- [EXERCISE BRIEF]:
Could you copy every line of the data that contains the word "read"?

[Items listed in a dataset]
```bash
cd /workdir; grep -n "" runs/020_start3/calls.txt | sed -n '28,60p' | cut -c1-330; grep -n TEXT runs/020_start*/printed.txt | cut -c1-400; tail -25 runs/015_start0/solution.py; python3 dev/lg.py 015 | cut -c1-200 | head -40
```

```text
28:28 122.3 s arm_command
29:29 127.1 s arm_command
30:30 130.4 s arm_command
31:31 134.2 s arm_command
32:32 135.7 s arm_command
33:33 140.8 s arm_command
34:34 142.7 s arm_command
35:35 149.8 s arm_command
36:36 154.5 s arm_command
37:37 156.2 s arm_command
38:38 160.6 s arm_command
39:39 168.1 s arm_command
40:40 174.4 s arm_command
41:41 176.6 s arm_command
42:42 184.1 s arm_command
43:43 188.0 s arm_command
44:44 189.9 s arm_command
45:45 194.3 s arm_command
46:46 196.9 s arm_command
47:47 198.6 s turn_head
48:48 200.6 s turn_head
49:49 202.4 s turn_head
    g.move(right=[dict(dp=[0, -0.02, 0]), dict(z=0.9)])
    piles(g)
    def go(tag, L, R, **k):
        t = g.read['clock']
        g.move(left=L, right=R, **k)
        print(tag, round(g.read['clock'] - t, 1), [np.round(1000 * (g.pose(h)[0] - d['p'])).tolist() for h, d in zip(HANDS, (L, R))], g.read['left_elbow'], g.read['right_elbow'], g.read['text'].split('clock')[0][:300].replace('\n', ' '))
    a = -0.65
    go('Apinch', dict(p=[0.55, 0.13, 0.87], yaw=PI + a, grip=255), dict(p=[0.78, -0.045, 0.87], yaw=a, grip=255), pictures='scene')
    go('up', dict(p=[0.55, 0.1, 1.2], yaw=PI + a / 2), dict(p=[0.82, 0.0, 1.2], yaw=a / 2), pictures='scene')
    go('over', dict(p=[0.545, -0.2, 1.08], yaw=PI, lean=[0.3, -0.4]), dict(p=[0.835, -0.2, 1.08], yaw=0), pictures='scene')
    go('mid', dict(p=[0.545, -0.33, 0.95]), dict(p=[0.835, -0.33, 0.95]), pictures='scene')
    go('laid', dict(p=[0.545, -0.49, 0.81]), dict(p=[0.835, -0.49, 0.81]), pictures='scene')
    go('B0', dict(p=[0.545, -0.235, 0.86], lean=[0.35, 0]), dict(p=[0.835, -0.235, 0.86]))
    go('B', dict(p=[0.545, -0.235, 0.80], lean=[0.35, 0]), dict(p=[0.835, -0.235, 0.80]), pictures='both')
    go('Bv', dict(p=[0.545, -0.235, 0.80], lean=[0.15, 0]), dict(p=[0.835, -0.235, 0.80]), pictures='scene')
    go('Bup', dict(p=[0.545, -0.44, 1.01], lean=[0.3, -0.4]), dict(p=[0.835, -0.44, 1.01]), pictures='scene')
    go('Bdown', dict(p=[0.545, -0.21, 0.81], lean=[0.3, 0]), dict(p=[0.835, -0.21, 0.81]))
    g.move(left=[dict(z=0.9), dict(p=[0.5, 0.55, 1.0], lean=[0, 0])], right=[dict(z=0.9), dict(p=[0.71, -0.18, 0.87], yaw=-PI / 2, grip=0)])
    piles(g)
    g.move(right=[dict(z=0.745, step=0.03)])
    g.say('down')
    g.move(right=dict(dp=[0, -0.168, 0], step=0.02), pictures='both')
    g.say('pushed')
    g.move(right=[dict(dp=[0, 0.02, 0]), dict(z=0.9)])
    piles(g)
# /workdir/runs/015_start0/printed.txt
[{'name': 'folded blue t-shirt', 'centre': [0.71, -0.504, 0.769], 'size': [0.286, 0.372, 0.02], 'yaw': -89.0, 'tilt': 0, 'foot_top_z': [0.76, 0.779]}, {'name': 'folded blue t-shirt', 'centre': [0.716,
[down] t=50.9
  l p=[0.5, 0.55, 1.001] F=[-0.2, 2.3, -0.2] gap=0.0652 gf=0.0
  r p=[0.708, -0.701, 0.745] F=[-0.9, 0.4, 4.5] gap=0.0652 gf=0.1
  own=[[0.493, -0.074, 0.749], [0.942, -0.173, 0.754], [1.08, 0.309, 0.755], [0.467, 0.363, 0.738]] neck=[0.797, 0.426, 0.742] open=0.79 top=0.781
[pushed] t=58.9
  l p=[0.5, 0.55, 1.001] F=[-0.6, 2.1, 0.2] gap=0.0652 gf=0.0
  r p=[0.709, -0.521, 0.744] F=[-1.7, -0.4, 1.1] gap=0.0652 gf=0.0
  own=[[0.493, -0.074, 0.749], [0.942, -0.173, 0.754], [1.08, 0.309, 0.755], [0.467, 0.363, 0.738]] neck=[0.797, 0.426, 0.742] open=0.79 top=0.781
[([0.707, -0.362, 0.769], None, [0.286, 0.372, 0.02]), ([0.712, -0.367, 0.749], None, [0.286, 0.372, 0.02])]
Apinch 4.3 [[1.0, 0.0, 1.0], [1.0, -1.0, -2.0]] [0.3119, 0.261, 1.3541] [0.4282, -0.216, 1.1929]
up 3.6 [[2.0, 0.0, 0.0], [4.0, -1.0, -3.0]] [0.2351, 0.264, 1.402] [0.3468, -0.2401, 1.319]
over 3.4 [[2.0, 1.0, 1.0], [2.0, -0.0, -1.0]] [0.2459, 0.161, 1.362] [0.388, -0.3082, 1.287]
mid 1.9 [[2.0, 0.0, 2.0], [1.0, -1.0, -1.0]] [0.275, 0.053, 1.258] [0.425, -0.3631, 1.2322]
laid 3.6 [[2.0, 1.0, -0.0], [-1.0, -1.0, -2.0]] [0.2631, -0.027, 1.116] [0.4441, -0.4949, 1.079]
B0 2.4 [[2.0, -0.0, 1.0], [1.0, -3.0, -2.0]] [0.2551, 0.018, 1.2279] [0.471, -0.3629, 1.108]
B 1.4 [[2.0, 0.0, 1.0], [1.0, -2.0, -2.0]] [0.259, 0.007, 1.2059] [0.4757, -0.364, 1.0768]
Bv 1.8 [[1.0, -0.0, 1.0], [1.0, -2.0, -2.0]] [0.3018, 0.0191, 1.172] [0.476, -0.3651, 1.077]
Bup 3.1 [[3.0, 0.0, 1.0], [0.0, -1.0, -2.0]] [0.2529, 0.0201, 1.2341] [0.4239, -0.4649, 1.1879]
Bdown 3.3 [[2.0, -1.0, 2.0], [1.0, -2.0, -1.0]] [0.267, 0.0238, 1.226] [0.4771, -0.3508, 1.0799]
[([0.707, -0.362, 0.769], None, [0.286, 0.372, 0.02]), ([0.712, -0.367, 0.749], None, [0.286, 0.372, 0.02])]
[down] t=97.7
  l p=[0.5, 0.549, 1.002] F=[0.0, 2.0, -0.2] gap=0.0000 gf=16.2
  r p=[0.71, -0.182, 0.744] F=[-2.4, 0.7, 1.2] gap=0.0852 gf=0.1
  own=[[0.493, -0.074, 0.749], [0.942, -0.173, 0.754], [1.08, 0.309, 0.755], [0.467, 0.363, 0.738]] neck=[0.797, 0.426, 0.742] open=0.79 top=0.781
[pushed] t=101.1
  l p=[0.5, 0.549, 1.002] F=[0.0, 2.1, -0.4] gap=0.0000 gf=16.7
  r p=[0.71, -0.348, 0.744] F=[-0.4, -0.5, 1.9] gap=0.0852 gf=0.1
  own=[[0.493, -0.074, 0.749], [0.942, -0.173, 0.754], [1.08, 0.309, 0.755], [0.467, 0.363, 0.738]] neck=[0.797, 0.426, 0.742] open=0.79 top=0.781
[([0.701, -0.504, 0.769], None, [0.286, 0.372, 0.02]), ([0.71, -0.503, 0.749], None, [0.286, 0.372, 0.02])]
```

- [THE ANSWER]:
        t = g.read['clock']
        print(tag, round(g.read['clock'] - t, 1), [np.round(1000 * (g.pose(h)[0] - d['p'])).tolist() for h, d in zip(HANDS, (L, R))], g.read['left_elbow'], g.read['right_elbow'], g.read['text'].split('clock')[0][:300].replace('\n', ' '))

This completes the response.